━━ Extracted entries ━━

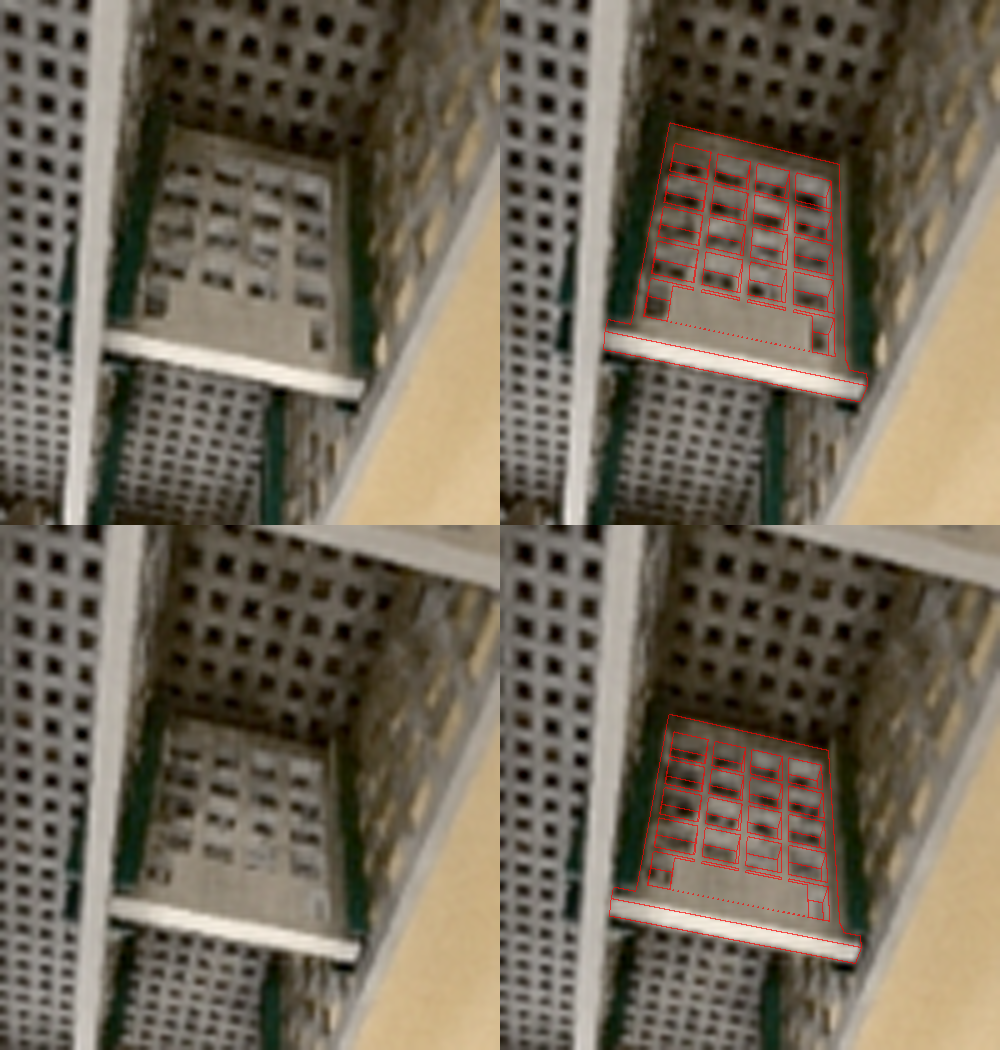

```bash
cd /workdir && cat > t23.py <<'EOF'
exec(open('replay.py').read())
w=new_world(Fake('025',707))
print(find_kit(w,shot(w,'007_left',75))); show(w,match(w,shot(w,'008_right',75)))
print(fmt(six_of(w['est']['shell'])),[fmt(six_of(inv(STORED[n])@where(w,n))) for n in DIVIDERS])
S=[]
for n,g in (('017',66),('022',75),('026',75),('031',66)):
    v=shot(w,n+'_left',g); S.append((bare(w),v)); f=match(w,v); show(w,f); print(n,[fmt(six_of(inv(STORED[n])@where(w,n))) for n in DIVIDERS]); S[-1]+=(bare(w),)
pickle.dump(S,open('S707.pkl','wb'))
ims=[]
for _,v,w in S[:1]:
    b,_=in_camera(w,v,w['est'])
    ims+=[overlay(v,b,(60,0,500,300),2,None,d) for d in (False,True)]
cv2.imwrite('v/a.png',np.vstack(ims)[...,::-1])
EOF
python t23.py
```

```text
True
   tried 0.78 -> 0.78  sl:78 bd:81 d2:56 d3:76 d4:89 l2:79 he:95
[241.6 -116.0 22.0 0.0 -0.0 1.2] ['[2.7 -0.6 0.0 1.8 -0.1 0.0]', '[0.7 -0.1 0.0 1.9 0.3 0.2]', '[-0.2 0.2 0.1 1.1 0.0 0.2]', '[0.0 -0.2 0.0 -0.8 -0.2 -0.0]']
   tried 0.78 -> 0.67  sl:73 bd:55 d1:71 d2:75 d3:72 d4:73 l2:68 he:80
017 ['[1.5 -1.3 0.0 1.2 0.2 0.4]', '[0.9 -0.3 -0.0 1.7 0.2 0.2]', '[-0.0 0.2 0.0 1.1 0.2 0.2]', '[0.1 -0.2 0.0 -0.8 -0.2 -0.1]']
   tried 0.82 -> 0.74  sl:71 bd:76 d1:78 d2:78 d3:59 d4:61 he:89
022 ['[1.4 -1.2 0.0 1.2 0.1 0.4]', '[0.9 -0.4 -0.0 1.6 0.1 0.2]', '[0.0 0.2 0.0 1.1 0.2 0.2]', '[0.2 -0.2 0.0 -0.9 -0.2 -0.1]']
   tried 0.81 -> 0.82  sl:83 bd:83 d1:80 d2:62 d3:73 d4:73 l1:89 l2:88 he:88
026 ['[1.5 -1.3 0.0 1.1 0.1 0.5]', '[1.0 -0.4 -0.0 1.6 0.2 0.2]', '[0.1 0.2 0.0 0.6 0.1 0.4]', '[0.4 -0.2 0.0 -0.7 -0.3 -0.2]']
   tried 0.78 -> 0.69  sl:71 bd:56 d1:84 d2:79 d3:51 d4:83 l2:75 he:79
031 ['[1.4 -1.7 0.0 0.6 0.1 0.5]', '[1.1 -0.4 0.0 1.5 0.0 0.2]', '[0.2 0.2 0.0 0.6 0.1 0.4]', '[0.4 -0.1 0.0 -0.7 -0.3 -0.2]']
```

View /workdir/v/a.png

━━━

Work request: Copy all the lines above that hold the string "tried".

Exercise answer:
   tried 0.78 -> 0.78  sl:78 bd:81 d2:56 d3:76 d4:89 l2:79 he:95
   tried 0.78 -> 0.67  sl:73 bd:55 d1:71 d2:75 d3:72 d4:73 l2:68 he:80
   tried 0.82 -> 0.74  sl:71 bd:76 d1:78 d2:78 d3:59 d4:61 he:89
   tried 0.81 -> 0.82  sl:83 bd:83 d1:80 d2:62 d3:73 d4:73 l1:89 l2:88 he:88
   tried 0.78 -> 0.69  sl:71 bd:56 d1:84 d2:79 d3:51 d4:83 l2:75 he:79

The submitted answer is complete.